South Korea’s top universities have been hell bent on expanding classes that are conducted all in English in recent years amid ever-increasing competition to globalize both their students and professors. At the forefront of this movement is the Korea Advanced Institute of Science and Technology (KAIST).
It’s true that English lectures at universities started so students could develop their English skills and advance them to an international level. But how effective are such classes?
The controversy was reignited after students and professors at KAIST pointed out the ineffectiveness and impracticality of teaching various subjects in English, followed by the five recent suicides and mounting criticism of the school’s president Suh Nam-pyo and his hardcore policies.
“Teaching English lectures is downright crazy,” said Prof. Choi Gwang-mu from the department of computer science at KAIST.
There are plenty of arguments on both sides of the discussion here, but the reality is that learners do not perform as well when taking classes in their second language, particularly at lower proficiency levels. It is silly to insist on lectures in English for all courses.
I’m all for particular programs that require English lectures, particularly in business. However, these should be done for a reason. In business, it is an absolute requirement to not only read English, but communicate and participate in English. Top-level business programs should be in English or, at least, have significant portions of their courses in English.

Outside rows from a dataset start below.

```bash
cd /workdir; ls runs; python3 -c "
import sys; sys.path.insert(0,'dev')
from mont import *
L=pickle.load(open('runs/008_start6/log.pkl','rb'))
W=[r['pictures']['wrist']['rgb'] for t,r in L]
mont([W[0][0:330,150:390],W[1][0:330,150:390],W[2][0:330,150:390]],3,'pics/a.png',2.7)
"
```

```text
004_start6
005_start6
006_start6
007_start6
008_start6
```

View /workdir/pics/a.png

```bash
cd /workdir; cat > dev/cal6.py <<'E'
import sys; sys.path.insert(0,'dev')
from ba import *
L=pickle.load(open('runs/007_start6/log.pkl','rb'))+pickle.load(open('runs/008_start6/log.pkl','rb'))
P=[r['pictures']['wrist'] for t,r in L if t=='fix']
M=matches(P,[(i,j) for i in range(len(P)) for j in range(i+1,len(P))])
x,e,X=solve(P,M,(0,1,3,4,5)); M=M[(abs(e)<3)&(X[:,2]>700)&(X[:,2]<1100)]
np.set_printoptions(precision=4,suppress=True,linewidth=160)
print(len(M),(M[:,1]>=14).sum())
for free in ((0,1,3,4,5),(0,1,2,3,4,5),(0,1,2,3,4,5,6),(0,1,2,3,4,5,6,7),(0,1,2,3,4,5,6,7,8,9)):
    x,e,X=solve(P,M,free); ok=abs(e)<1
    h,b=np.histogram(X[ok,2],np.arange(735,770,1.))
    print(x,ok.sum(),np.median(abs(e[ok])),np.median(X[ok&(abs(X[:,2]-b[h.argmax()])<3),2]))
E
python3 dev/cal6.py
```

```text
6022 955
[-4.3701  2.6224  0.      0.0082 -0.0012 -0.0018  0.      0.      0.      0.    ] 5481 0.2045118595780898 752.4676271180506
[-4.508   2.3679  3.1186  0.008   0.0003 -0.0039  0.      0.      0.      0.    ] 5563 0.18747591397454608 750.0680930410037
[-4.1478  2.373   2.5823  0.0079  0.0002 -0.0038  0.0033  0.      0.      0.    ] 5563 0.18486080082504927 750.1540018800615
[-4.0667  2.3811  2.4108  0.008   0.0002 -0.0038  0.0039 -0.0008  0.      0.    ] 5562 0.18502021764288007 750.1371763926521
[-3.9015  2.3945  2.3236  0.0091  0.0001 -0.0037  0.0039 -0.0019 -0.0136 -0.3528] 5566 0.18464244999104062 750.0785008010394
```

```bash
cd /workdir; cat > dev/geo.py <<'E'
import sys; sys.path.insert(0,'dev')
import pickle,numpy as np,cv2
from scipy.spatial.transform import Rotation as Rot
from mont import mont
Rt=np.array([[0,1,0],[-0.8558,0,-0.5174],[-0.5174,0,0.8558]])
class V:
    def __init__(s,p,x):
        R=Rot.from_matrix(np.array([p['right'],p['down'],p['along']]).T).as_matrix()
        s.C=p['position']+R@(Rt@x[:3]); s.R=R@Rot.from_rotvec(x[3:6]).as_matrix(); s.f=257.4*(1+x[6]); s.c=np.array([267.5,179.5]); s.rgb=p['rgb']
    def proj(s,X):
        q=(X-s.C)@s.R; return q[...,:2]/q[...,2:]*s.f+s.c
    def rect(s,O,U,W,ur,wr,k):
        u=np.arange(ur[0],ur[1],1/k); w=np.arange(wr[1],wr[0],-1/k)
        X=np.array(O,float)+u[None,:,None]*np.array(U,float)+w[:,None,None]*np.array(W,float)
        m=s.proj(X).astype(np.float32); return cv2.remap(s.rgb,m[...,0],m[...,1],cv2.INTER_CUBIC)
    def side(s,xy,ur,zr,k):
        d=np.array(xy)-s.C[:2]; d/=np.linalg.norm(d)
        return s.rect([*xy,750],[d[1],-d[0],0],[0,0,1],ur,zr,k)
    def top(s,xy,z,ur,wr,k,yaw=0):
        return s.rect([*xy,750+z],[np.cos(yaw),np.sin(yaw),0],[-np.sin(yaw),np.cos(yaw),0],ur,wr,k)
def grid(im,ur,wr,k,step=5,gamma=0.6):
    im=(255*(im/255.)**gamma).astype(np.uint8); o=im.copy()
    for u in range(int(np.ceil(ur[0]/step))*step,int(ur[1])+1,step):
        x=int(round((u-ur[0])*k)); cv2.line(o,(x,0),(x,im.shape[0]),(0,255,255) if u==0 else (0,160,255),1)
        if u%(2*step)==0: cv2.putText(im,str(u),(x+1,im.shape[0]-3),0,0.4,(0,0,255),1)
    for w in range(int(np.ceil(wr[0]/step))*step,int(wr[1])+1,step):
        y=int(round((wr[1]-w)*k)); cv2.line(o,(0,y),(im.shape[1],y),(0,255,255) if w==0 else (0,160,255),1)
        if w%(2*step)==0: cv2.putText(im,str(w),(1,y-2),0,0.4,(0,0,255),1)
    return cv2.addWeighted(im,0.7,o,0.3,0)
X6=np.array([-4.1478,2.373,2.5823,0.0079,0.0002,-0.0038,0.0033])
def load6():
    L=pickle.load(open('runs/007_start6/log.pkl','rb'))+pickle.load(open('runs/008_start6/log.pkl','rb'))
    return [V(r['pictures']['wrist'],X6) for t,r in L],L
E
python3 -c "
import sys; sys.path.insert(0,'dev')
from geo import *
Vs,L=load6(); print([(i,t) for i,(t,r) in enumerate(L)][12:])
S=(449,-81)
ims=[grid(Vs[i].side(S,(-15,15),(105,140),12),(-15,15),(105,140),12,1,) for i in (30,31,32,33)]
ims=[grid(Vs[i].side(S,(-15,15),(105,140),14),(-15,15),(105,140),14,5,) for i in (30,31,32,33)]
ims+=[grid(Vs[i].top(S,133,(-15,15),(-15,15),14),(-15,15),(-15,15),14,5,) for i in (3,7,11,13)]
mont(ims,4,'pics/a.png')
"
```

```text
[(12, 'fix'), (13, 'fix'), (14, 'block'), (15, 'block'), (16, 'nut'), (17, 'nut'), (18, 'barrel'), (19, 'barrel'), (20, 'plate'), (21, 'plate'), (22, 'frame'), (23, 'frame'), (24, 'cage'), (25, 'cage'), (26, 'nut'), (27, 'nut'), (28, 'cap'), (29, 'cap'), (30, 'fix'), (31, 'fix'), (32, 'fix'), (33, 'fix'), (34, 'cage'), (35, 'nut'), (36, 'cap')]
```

With this said, if courses are to be taught in English, for goodness sakes, offer support materials in Korean: class/lecture notes, study guides, readings, and so forth. And, how about this, maybe you should train your lecturers to with with language learners. Many professors in these universities did their graduate work in English-speaking countries and, while they may not want to, certainly can conduct classes in English. However, most have no clue what is necessary when working with these same students in that second language. The straight up PPT lecture won’t cut it. Interaction, questioning, and ongoing assessment are all necessary lecture skills, in combination with a focus on scaffolding both the content and the language for learners. If you’re not going to do this, don’t both offering lectures in English.